All haemophilia patients irrespective of the medication that they require have to be given treatment in accordance with paragraph 1 of the said letter.

Another example of rare diseases

"Spinal Muscular Atrophy (SMA)" is a rare genetic disease. In India, there are families whose children are suffering from this progressive disease. Due to SMA, children cannot walk, and, the nightmare does not end here as it is a progressive degenerative disease which means the kids may potentially see deterioration in function of their other limbs - hands, spines and even lungs. An investigational drug “Nusinersen” from Biogen is under development, which has shown promising results after undergoing clinical trials.

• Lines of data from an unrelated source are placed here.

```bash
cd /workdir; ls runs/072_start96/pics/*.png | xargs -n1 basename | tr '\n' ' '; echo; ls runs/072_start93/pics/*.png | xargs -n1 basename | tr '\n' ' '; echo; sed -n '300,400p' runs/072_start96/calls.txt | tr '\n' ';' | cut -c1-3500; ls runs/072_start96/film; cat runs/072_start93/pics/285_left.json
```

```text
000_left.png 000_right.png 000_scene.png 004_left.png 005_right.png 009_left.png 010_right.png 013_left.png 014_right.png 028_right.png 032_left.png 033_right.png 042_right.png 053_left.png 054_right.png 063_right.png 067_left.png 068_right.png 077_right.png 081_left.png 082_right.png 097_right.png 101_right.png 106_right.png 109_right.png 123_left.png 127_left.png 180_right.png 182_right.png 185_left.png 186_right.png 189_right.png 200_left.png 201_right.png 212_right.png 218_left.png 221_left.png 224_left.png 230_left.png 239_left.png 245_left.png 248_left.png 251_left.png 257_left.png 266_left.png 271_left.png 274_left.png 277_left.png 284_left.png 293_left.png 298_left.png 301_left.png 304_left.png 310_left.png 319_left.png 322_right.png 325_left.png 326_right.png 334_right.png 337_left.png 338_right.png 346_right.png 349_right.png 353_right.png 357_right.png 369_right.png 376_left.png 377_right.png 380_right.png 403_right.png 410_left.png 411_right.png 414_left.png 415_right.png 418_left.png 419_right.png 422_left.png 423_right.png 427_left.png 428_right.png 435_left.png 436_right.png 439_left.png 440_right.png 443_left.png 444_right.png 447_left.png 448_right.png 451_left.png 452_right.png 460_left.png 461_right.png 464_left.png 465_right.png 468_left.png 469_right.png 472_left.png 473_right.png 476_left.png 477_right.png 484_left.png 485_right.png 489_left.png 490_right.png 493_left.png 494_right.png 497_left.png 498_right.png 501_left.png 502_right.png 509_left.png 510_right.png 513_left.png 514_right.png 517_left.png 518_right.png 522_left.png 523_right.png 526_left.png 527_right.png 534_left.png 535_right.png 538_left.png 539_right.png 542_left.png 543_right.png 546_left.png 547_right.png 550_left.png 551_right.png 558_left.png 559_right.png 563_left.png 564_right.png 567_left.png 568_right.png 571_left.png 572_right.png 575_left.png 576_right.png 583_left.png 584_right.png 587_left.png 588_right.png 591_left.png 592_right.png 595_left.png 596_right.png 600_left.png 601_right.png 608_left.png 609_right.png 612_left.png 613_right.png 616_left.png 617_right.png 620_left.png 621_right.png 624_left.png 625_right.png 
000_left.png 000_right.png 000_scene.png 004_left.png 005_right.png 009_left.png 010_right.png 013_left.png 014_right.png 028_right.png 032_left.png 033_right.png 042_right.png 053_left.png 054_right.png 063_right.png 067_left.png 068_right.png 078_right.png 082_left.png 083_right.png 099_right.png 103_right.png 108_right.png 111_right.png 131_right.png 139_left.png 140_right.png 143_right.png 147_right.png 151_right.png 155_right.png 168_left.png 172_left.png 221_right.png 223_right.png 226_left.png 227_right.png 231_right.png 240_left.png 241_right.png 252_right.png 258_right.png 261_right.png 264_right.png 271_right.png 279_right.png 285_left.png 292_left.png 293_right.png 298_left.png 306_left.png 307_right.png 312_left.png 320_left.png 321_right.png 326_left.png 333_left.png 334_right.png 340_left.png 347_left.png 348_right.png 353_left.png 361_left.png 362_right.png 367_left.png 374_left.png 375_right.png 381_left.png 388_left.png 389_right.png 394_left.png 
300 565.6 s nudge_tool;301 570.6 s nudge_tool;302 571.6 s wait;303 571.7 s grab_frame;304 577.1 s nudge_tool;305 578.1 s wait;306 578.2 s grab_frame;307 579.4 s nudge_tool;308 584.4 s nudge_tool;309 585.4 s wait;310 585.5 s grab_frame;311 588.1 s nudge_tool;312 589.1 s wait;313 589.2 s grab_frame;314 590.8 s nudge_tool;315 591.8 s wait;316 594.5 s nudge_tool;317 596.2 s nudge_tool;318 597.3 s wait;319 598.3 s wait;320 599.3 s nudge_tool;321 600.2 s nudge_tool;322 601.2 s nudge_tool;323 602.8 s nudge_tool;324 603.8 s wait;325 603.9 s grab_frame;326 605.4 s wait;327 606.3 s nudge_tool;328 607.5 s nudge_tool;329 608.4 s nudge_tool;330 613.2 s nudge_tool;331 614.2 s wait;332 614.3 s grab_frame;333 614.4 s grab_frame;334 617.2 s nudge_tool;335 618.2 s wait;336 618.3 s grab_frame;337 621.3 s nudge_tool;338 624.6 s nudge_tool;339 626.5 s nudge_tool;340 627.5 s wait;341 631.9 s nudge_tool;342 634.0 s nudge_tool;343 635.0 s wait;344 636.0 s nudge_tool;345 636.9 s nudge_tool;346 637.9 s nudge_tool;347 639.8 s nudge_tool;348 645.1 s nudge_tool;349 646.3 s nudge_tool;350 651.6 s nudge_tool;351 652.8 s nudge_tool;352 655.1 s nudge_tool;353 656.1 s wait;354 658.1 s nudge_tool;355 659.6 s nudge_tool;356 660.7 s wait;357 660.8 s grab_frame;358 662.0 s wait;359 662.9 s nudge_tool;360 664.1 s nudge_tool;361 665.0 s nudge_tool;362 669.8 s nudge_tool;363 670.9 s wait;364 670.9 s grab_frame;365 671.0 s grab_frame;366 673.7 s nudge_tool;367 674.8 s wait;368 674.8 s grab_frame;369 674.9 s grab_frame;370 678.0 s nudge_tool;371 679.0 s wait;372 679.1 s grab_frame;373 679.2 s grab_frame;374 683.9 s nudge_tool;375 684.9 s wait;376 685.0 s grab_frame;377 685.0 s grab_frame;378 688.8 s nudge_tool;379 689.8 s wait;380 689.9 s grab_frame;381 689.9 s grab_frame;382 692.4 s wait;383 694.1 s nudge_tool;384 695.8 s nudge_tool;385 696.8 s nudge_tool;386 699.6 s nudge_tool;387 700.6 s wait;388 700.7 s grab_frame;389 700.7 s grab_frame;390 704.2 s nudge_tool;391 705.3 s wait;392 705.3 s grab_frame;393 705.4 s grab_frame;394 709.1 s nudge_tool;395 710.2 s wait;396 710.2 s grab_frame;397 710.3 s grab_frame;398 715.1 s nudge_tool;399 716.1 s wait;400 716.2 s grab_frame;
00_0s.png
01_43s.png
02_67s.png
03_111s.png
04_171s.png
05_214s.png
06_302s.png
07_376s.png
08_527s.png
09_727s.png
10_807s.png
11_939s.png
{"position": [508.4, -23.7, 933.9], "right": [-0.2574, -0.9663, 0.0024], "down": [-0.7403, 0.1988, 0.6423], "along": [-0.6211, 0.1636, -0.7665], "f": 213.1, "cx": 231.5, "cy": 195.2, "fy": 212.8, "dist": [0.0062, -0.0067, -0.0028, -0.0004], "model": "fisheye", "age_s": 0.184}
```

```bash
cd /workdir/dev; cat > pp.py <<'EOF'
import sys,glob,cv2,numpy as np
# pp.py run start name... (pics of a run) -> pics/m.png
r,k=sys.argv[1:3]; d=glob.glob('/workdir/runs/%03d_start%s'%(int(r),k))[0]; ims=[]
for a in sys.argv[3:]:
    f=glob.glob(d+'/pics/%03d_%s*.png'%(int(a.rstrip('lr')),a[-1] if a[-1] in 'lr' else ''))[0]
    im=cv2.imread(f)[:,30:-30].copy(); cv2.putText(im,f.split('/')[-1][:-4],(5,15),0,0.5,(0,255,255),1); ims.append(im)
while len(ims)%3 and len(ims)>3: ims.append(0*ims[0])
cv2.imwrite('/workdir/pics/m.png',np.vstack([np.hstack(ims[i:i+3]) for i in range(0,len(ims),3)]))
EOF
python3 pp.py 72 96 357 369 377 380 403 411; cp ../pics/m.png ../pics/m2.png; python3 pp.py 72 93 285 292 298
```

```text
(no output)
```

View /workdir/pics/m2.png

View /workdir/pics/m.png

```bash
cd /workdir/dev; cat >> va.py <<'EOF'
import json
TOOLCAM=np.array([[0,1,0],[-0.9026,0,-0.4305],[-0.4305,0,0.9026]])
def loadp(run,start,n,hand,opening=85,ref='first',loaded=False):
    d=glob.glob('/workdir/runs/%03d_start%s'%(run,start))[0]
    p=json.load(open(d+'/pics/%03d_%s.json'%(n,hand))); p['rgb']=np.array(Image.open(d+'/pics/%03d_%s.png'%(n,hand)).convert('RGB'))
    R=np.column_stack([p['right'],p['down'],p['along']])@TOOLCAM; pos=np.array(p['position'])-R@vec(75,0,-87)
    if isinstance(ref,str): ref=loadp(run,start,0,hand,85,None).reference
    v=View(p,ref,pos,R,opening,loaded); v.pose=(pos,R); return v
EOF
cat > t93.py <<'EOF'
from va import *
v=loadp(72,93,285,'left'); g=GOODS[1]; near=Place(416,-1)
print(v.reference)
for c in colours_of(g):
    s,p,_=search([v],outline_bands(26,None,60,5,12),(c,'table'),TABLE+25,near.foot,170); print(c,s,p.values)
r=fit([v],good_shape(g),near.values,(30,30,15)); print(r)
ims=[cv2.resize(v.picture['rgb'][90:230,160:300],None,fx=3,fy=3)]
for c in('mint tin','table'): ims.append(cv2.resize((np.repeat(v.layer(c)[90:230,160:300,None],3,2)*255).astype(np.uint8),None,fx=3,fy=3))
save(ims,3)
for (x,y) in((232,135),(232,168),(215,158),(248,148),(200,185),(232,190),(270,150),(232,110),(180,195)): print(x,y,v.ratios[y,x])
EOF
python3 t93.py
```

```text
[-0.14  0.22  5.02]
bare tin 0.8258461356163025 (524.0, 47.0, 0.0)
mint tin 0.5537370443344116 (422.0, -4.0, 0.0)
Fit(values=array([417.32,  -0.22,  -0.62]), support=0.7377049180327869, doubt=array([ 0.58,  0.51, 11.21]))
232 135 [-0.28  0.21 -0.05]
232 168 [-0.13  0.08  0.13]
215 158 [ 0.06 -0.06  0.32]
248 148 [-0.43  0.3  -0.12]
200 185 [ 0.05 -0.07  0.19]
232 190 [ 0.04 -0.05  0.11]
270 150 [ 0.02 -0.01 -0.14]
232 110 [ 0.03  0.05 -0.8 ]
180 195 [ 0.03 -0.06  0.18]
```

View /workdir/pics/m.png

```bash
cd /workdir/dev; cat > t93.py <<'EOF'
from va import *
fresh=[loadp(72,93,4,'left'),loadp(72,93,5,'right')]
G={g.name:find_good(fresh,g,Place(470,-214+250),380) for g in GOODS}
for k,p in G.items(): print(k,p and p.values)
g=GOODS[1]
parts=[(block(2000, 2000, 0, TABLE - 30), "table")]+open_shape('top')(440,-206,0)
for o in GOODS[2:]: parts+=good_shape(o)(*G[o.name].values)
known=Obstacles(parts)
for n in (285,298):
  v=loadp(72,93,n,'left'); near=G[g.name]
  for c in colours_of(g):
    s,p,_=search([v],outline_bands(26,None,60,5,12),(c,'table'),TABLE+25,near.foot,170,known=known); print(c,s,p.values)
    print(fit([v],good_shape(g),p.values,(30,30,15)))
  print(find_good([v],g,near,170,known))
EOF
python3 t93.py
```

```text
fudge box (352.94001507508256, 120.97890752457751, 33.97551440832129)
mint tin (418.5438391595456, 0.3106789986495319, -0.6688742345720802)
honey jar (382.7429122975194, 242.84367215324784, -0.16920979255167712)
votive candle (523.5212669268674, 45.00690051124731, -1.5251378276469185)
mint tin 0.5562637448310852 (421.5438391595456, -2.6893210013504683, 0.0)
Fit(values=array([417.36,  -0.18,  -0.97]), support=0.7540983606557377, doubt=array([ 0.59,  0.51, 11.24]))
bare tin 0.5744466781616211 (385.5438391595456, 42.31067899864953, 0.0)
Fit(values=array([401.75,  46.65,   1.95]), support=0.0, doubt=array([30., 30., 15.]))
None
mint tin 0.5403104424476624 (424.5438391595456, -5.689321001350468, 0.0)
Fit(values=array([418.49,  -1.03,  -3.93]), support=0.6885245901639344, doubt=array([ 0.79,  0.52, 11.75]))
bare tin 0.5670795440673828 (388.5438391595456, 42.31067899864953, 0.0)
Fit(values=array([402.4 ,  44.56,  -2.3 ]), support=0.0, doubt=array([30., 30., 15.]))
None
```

The drug is not yet launched in India. The estimated cost is more than $100,000 per year. No Health Insurance Company in India covers such disease or costs

IMA suggestions

·         All Insurance companies should cover all diseases including rare diseases.

·         There should be a centralized CSR fund, which should sanction a percentage of such treatment costs.

·         PM fund should have a fixed sanction of percentage of this cost. State CM should match the PM fund grant.

·         MOH should have a separate budget allocated for rare drugs and rare diseases treatment.

·         All hospitals should contribute by subsidizing the cost of treatment.

·         Patient, relatives and friends of the patient must also contribute a part of the treatment.

·         IMA is also launching a centralized transparent fund for this purpose.

·         All NGOs should also pool their resources in a centralized manner for this purpose.

·         Special schemes are also available for BPL, EWS, Arogya Nidhi, Arogya Kosh, RSBY etc.

·         NRIs can also be involved for donations.

·         International funding agencies can also be tapped.

·         Pharma companies can also donate. A pharmaceutical company donating medicines/drugs within section 135 (read with Schedule VII to the Act) is a CSR Activity, as the same is not an activity undertaken in pursuance of its normal course of business which is relatable to health care or any other entry in Schedule VII. 

If each of the above can pitch in, no patient will die in the country just because he or she cannot afford the treatment.